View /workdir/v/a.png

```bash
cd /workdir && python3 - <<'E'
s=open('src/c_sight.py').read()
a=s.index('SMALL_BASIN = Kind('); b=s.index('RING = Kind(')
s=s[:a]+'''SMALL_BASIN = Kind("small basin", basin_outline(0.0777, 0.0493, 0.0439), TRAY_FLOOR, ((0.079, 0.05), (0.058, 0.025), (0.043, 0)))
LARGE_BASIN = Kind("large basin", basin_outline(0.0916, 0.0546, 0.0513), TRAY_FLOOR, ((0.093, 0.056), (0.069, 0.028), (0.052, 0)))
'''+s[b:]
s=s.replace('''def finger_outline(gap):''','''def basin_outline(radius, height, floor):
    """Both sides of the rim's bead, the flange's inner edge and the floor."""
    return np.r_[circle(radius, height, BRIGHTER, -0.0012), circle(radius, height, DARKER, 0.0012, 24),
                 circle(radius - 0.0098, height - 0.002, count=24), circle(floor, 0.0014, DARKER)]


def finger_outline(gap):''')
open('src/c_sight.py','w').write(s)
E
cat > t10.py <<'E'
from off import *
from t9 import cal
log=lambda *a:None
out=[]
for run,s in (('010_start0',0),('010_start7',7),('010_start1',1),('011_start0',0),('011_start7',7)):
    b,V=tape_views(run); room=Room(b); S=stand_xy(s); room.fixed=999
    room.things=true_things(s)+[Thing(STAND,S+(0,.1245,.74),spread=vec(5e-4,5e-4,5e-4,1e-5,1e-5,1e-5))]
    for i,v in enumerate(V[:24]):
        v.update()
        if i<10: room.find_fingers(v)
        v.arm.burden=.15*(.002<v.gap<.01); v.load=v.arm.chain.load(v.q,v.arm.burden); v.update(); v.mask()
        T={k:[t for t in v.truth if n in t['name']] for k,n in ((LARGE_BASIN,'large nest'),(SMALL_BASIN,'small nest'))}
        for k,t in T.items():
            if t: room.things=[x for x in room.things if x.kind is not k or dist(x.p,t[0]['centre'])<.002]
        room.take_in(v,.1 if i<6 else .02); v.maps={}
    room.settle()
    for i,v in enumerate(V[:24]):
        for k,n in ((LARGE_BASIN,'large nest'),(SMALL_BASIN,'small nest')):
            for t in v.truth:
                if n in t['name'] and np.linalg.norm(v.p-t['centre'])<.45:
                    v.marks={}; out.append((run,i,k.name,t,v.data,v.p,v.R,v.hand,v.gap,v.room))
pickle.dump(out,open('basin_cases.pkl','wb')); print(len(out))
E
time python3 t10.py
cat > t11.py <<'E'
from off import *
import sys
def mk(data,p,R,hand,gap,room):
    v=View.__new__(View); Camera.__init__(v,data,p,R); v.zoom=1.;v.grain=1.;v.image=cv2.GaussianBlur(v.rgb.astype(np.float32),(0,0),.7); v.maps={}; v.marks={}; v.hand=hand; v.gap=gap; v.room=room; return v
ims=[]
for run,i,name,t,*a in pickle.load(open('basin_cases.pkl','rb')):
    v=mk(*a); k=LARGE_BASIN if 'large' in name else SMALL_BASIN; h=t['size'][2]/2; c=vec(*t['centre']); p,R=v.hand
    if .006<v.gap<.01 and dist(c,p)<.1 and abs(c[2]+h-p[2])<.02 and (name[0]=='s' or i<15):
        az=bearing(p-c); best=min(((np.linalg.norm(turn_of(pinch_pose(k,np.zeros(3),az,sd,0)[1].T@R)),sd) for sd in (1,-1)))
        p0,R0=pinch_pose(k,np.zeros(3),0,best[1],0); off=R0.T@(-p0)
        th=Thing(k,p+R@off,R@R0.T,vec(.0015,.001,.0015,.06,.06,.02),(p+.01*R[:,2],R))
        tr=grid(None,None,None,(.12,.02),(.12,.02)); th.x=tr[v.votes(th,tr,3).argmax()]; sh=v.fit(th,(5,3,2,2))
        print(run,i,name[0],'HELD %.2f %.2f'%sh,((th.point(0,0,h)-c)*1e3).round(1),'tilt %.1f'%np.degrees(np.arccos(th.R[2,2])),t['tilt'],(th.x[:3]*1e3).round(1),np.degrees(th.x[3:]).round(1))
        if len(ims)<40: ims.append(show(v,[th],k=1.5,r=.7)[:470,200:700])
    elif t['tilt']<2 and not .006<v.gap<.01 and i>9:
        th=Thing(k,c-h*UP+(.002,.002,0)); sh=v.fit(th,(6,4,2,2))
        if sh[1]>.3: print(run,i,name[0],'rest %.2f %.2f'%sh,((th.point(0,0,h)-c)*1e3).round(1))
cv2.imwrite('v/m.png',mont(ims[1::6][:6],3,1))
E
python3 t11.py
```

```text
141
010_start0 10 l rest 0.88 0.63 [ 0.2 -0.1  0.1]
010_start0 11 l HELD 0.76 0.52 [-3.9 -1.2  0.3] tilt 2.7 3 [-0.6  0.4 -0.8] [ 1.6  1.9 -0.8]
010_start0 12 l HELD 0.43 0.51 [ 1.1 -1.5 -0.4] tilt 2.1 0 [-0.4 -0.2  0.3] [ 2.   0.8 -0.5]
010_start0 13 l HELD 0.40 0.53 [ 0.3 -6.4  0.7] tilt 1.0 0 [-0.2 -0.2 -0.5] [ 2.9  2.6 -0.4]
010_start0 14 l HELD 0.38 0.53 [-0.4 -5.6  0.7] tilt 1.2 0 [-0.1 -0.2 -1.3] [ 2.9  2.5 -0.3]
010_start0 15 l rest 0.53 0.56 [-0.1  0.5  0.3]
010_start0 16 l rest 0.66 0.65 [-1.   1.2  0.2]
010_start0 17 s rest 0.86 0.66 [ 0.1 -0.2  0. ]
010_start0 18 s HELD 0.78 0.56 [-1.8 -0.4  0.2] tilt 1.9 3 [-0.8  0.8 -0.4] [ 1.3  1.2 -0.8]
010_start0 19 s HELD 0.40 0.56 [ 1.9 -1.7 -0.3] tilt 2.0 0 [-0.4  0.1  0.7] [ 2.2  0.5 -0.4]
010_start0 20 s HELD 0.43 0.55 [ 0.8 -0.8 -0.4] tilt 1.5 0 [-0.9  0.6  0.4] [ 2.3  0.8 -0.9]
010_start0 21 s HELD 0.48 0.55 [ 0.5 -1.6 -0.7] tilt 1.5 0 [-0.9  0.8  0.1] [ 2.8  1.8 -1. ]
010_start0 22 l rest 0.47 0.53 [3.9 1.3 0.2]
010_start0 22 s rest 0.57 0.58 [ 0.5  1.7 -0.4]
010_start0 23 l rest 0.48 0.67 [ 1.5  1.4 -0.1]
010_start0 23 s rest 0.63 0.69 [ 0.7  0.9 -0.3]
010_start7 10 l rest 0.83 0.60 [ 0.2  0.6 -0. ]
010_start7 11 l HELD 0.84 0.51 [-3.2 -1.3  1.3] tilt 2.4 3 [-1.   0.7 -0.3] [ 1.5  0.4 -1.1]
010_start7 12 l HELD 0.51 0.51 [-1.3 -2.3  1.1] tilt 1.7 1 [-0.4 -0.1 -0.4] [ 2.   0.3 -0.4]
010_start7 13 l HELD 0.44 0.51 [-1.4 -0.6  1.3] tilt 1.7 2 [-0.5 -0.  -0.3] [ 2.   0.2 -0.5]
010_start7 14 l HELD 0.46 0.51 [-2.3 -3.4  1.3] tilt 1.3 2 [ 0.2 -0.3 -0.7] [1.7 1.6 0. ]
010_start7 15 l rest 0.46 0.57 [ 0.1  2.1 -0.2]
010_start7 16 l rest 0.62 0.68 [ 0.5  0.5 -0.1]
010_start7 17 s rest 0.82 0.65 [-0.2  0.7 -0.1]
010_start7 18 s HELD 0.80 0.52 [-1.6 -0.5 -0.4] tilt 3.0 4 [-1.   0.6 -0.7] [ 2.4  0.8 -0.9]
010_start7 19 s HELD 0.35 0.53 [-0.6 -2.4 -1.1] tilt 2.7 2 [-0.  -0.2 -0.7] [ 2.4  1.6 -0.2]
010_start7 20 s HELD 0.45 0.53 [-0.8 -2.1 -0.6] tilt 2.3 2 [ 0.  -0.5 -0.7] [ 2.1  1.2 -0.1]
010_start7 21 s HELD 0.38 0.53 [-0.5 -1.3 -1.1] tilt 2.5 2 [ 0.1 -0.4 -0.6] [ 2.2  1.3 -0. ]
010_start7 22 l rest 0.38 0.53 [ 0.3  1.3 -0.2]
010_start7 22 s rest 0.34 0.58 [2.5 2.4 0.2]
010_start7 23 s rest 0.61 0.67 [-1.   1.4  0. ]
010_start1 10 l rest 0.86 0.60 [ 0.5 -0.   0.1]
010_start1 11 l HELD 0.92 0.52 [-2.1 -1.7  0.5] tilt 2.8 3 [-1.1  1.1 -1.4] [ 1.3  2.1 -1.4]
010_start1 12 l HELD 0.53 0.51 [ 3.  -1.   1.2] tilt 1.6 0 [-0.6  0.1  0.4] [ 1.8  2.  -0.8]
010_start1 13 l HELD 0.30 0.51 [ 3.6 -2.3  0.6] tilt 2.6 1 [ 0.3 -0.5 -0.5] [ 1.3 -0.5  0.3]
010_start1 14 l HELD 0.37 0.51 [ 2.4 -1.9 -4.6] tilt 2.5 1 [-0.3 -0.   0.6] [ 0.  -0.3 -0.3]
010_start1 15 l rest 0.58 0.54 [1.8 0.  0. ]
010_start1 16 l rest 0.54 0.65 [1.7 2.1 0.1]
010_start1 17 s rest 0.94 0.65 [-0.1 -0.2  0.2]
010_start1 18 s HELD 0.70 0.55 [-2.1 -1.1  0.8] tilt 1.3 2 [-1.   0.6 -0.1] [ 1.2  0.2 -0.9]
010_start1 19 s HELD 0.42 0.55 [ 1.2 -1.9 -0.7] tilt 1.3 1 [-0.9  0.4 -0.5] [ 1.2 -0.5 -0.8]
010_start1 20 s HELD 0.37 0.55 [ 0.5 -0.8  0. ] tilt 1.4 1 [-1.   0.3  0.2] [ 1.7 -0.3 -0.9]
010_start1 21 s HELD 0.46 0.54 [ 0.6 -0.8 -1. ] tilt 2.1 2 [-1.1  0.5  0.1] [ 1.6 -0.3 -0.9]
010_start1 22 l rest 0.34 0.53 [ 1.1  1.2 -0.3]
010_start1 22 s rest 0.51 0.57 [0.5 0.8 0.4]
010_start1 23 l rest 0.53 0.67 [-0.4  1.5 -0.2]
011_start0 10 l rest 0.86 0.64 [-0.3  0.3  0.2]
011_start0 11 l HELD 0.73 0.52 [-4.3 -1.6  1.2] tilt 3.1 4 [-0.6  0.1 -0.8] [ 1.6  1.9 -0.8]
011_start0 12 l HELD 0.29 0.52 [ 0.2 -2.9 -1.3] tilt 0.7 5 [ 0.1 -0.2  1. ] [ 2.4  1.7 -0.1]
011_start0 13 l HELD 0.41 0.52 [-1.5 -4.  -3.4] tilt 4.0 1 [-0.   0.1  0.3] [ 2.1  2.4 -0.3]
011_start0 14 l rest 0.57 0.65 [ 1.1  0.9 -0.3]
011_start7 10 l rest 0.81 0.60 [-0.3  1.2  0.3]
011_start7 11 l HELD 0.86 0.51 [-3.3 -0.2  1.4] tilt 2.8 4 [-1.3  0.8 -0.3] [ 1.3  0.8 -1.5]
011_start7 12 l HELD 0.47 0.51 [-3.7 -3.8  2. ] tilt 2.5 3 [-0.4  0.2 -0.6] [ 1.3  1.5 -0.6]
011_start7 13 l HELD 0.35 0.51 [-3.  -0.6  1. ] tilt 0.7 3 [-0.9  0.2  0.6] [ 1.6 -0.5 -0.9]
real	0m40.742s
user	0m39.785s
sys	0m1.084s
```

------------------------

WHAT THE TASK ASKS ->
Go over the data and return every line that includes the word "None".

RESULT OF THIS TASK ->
log=lambda *a:None
        tr=grid(None,None,None,(.12,.02),(.12,.02)); th.x=tr[v.votes(th,tr,3).argmax()]; sh=v.fit(th,(5,3,2,2))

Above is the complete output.